Tectonic corneal lamellar grafting for severe scleral melting after pterygium surgery.

PURPOSE: To describe the technique and review the indications and success of tectonic corneal lamellar grafting for the management of severe scleral melts after pterygium surgery. DESIGN: Retrospective, noncomparative, interventional case series. PARTICIPANTS: Twenty cases of severe scleral necrosis after pterygium surgery (1993-1999). INTERVENTION: Tectonic corneal lamellar grafting. Surgery involved (1) removal of all devitalized or infected scleral tissue surrounding the melt; (2) use of lamellar or full-thickness donor corneal tissue, fashioned to fit the scleral defect exactly or a 0.25-mm diameter larger; and (3) placement of a pedicled or free conjunctival flap over the corneal lamellar graft. MAIN OUTCOME MEASURES: Eradication of progressive scleral necrosis, preservation of globe integrity, eradication of infection, and preoperative and postoperative visual acuity. RESULTS: Sixteen (80%) of 20 cases developed severe scleral necrosis that required tectonic surgery after bare sclera pterygium excision with mitomycin C or beta-irradiation. Surgery was also therapeutic to eradicate progressive infection in 6 cases of infective scleritis that did not respond to maximal medical treatment. Scleral melting presented 1 month to 20 years after initial pterygium surgery in healthy, immune-competent adults.
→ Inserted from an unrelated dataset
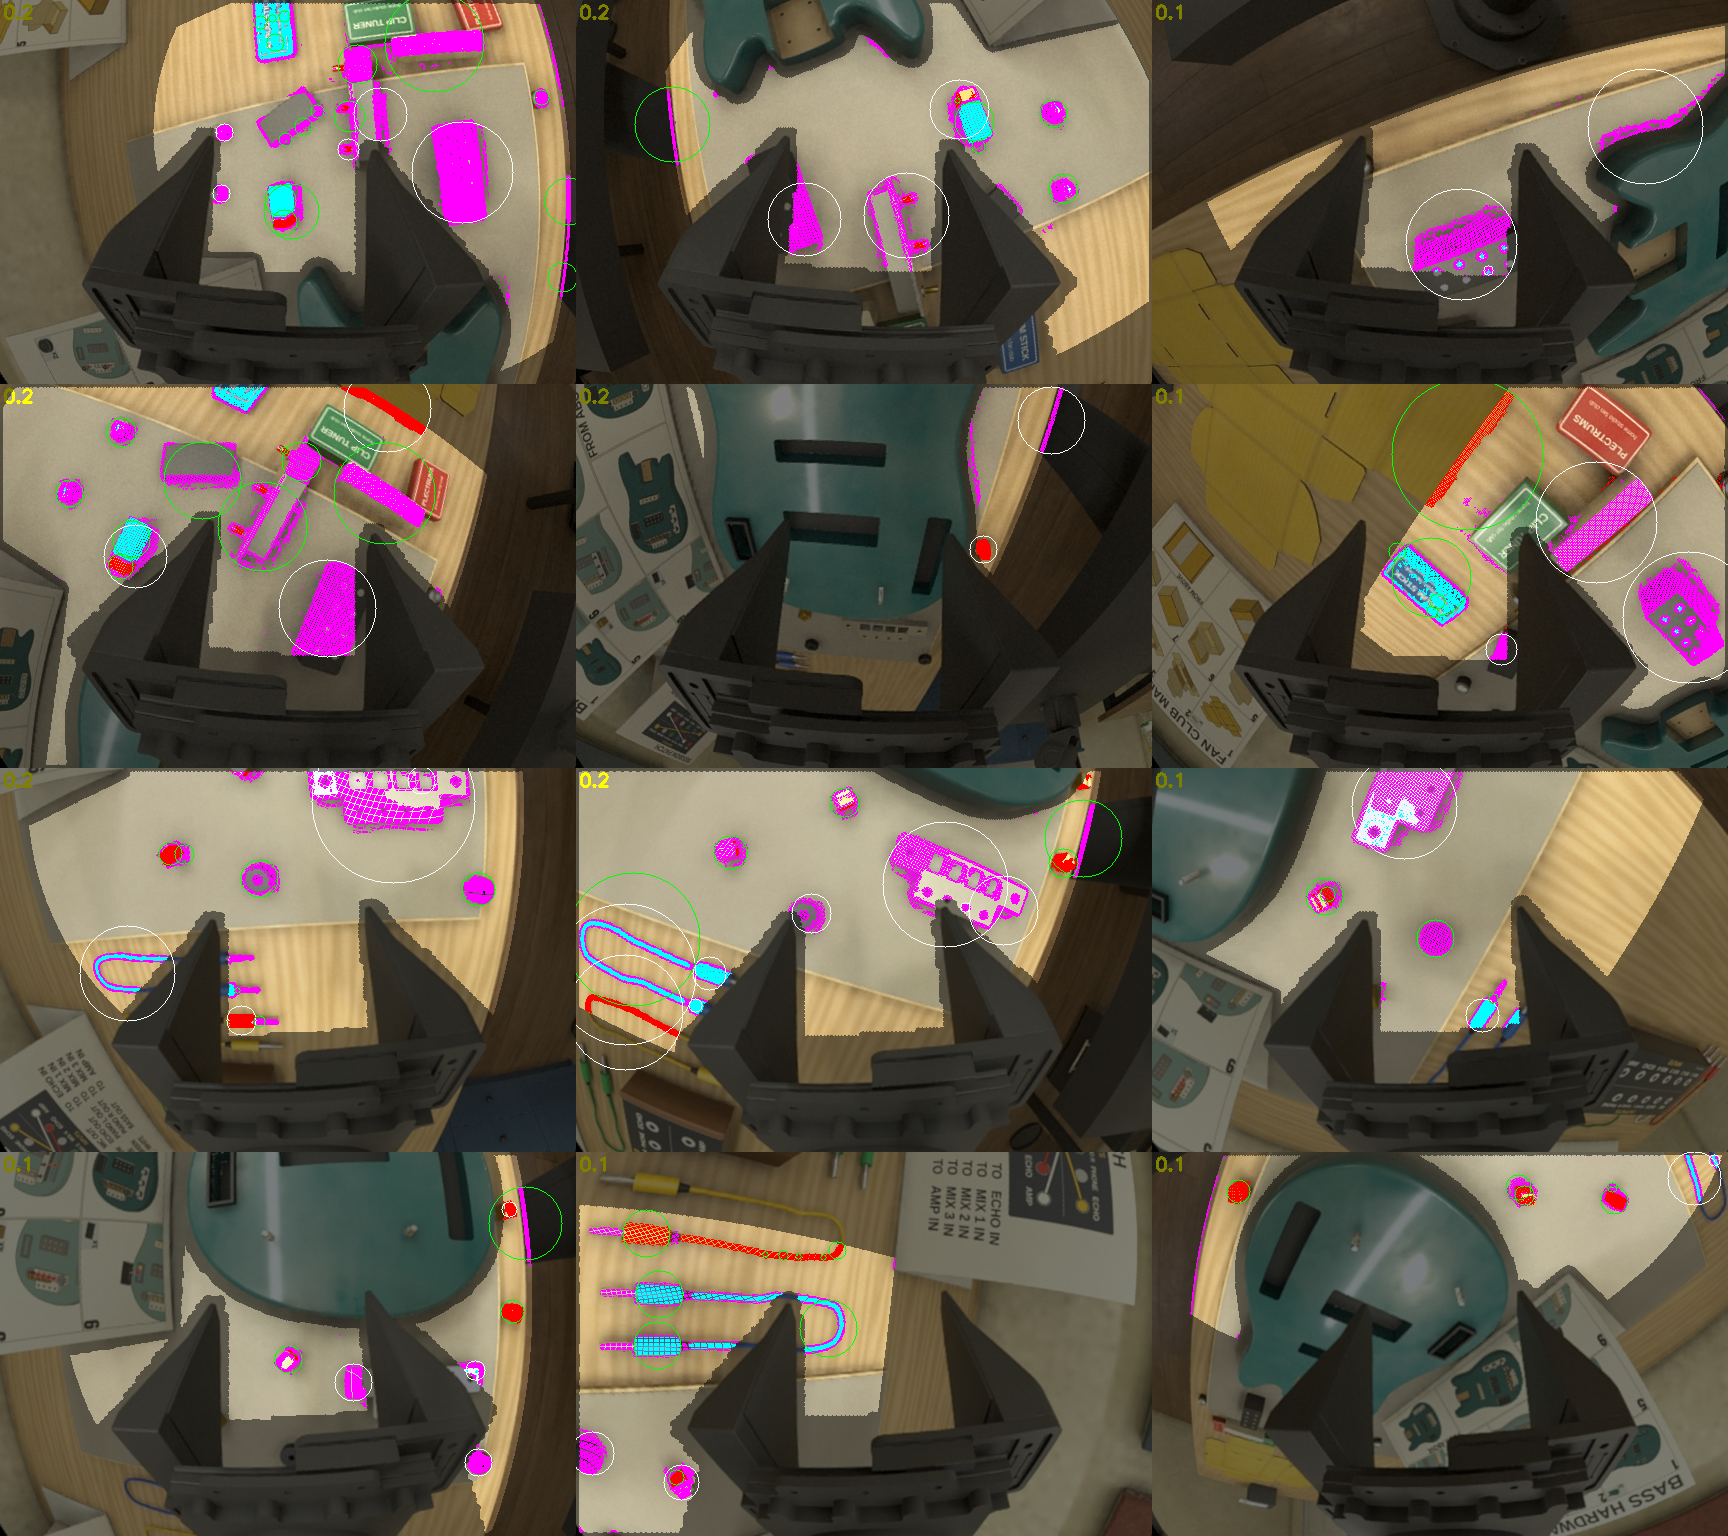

Therapeutic and tectonic success was achieved in 19 cases (95%); in 1 case, recurrence of fusarium fungal infection led to severe graft necrosis and intraocular spread. Among the cases of infectious scleritis, three eyes required repeat lamellar grafting to successfully eradicate infection. CONCLUSIONS: Tectonic and therapeutic lamellar keratoplasty, combined with aggressive antibiotic therapy, preserved globe integrity and eradicated infection in cases of severe scleral melting after pterygium surgery.[1]